Wedding or Engagement Form

A Lighter View
Make my present normal
By K.E.H. Stagg

December 16, 2010

My friends and acquaintances all have good intentions, and I’m not knocking that, really. But I can’t help hoping the trend of them matching me up with maniacs gives way to something more, well, normal.

Here’s the thing: my criteria for who would be “a good match” for me is more than just that we’re of opposite genders. Common goals and values should play a factor; shared interests is another good idea.
However, judging by what I’ve experienced over the past year, other people’s criteria is much more basic. In fact, my guess is the would-be matchmakers operate with a single criterion: if we’re both breathing, it must be meant!

Lest you think I’m exaggerating, which I admit to having stooped to on occasion, this is one area in which hyperbole can’t begin to do justice to reality. For example, on one occasion in which the other party will remain nameless (for obvious reasons), the conversation went something like this:

Him: “What are your interests?”
Me: “Travel—“
Him: “I hate travel!”
Me: “—and writing articles and books. . . “
Him: “I don’t like to read.”
Me: “—and swimming.”
Him: “I don’t swim.”

Call me picky, but if a man has to bring along his latest brain scan to prove that he’s no longer schizophrenic, he’s definitely not my type. Ditto for the man who doesn’t want his friends and relatives to visit him—ever; the man who has three children and no job, but insists he’s “not just looking for financial security”; and the man who routinely barricades himself into the shelter he built “because you never know,” but bristles at the term “paranoia”. I’m also not interested in the man who basically wants an unpaid slave, or the man who wants the proverbial friend with benefits.

I have plenty of friends—both male and female—but my requirements for a lifelong spouse are somewhat more involved. Nothing like movie-star looks or dripping with filthy lucre; not really all that complicated. To prove my point, one non-negotiable is nice.

Yep, just plain old kindness.

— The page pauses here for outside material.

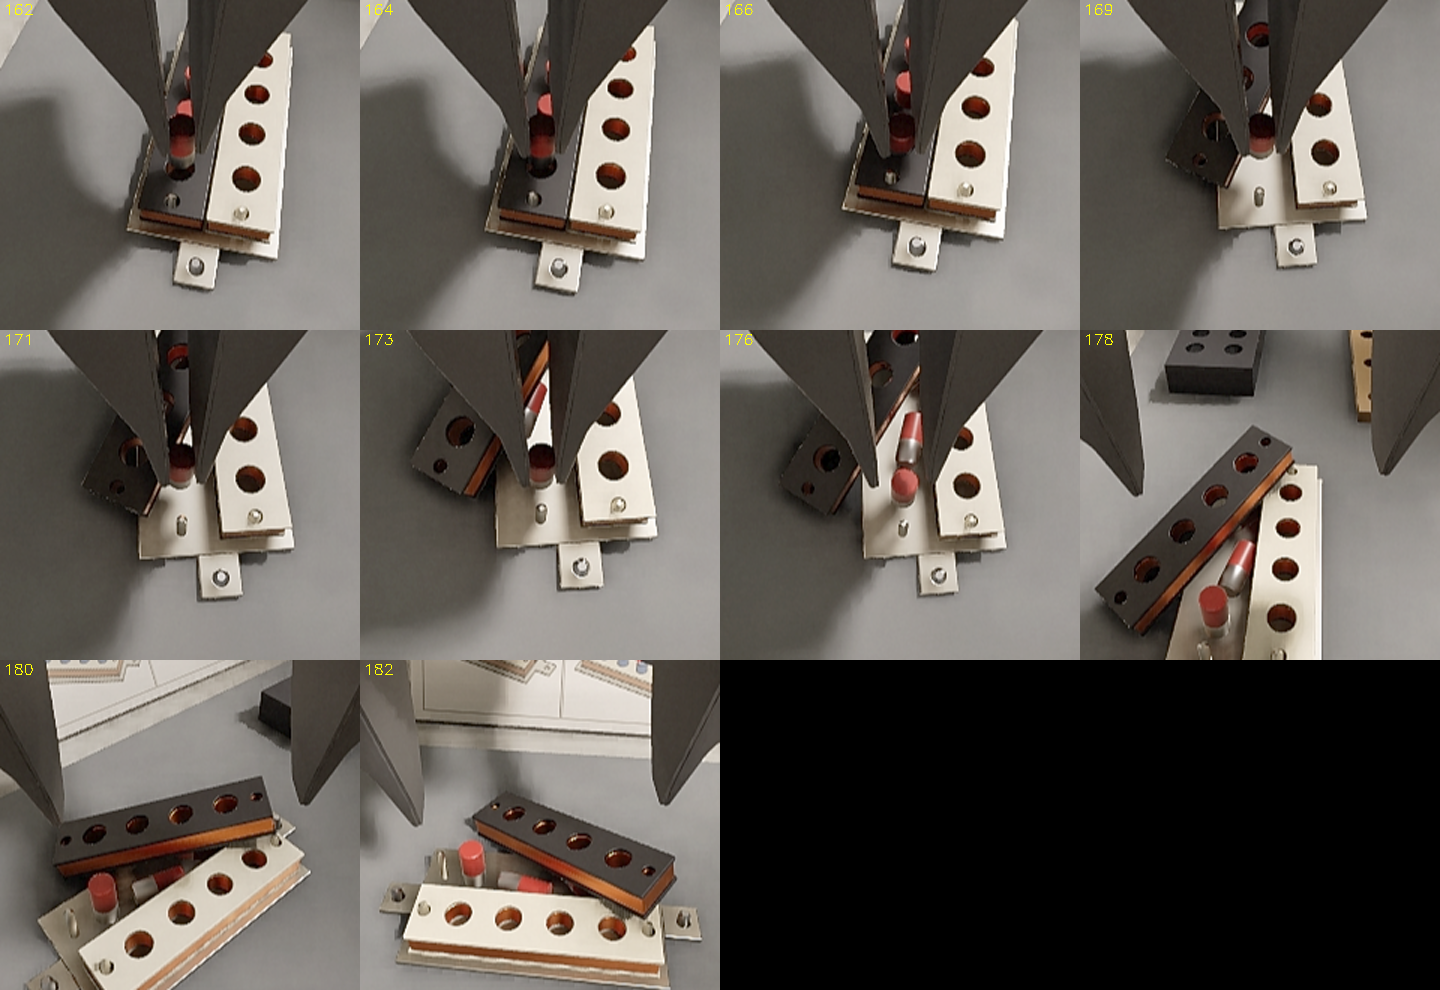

I know. It probably went out of fashion two decades ago when I wasn’t paying attention, and I’m just getting the memo. But common courtesy goes a long way toward smoothing over hideous personal flaws such as nose hair that’s long enough to braid. While I don’t expect to be catered to like a self-appointed dictator for life, I do expect the kindness that is exemplified by basic good manners.

Humor is another necessity. And I do mean ha-ha amusing, not the weird-funny that I seem to encounter so often. For example, it’s funny to say that you’d rather poke your eyes with a fork than endure another blind date; it’s not funny if you actually do it, or even think about actually doing it. A word of advice? If you do contemplate it, it’s not a good idea to confess to a total stranger; especially if she has to ride home in your car.

It’s probably wishful thinking, but a great Christmas present from the entire world would be this: If he’s off his medications; contemplating plastic surgery; or just “not sure who he is”, I beg of you not to give him my name. That would go a long way toward helping me achieve peace on earth!